Baca: Buruh Tempuh Jalur Hukum Terkait Surat Edaran THR Menaker
Bahkan di setiap tahunnya, nama Marsinah selalu disertakan dalam aksi unjuk rasa menuntut keadilan.
Marsinah yang ditemukan tewas mengenaskan di hutan setelah berjuang membawa keadilan buruh pabrik tempatnya bekerja.
Selain disuarakan oleh para aktivis Hak Asasi Manusia (HAM), perjuangan Marsinah diwujudkan oleh aktivis Ratna Sarumpaet dalam pentas drama bertajuk Marsinah: Nyanyian dari Bawah Tanah pada 1994, dikutip dari Intisari.

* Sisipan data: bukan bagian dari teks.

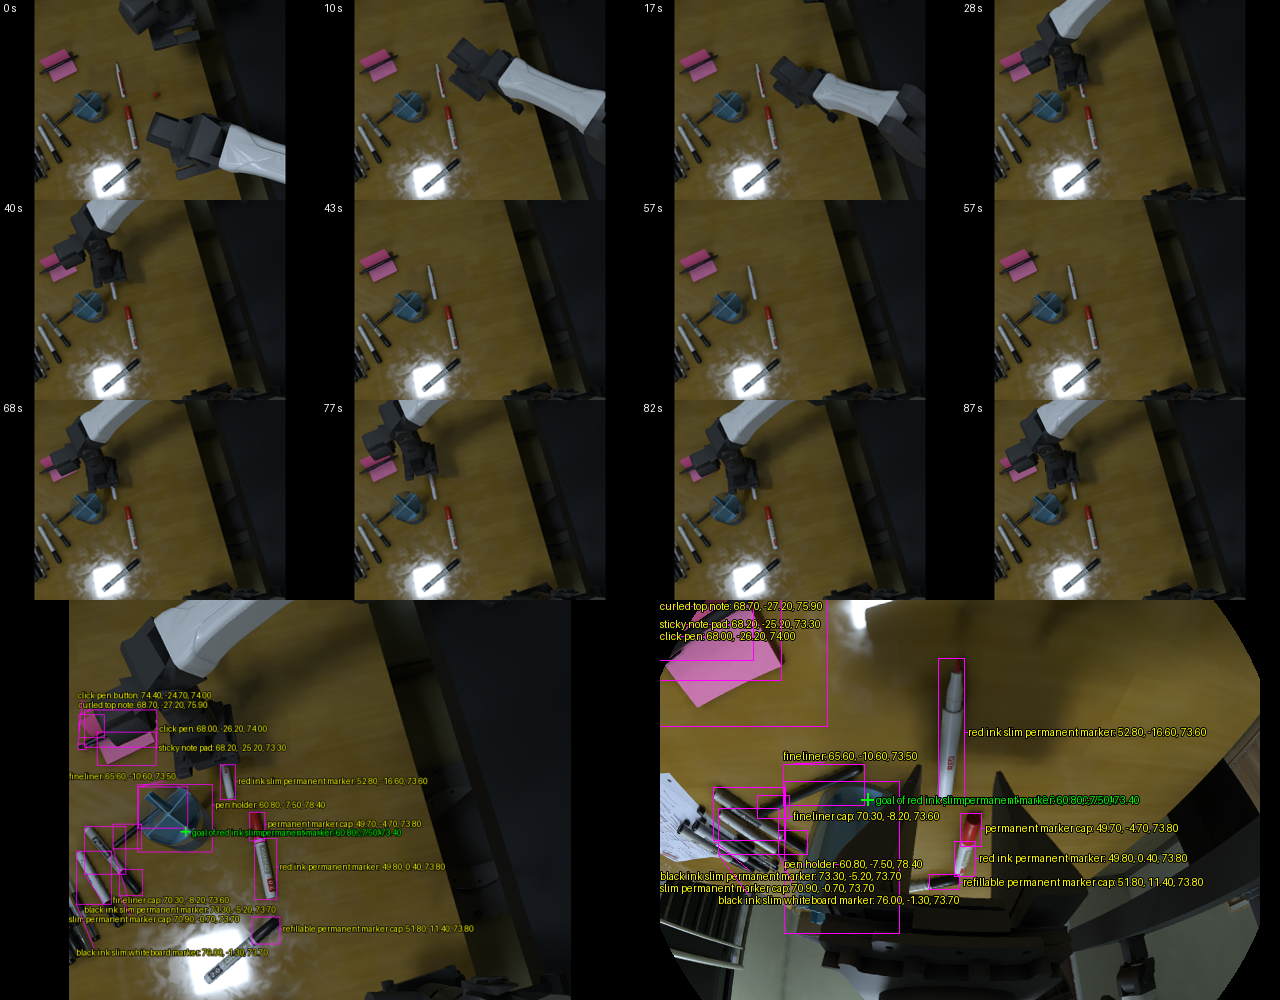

Dari suara-suara aktivis tersebut, selebihnya terangkum dalam kisah perjuangan Marsinah membela nasib buruh hingga meninggal dengan luka penganiayaan di tubuhnya.
Marsinah Menentang
Kompas.com memberitakan, Marsinah bekerja pada sebuah pabrik milik PT Catur Putra Surya (CPS) di Porong, Sidoarjo, Jawa Timur.

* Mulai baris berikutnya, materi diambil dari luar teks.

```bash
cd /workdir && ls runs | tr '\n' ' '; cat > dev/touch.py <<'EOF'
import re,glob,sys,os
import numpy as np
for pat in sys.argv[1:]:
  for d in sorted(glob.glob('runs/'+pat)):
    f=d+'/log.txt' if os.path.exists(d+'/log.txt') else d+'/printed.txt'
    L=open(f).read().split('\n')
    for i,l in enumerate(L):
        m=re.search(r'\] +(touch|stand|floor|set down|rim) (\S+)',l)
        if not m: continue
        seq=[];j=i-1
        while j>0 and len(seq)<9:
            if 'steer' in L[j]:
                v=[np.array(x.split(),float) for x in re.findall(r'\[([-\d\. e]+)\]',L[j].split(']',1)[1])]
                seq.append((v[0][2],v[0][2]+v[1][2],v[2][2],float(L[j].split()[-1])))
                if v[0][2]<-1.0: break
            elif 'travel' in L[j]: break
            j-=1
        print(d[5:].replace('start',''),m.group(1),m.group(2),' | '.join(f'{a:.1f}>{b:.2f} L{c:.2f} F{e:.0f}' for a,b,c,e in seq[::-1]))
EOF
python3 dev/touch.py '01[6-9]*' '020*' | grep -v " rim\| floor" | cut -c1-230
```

Dia juga merupakan aktivis dalam organisasi buruh SPSI unit kerja PT CPS.
Dikutip dari Harian Kompas yang terbit pada 10 November 1993, sebelumnya dia menyuarakan aksi keprihatinan karena merasa kerap diperlakukan tidak adil oleh pihak pimpinan perusahaan.
Pada waktu itu, buruh di PT CPS digaji Rp 1.700 per bulan.
Kondisi ini berbanding terbalik dengan Keputusan Menteri 50/1992 yang menunjukkan UMR Jawa Timur adalah Rp 2.250.
Marsinah yang terkenal vokal kemudian berunjuk rasa menuntut kenaikan upah pada 4 Mei 1993.
Ia tampil dengan sederet argumentasi yang merepotkan pimpinannya.
Bahkan, Marsinah lantang menentang permintaan Direktur PT CPS agar pekerja itu bekerja seperti biasanya.
Dia bersama teman-temannya melakukan aksi mogok kerja.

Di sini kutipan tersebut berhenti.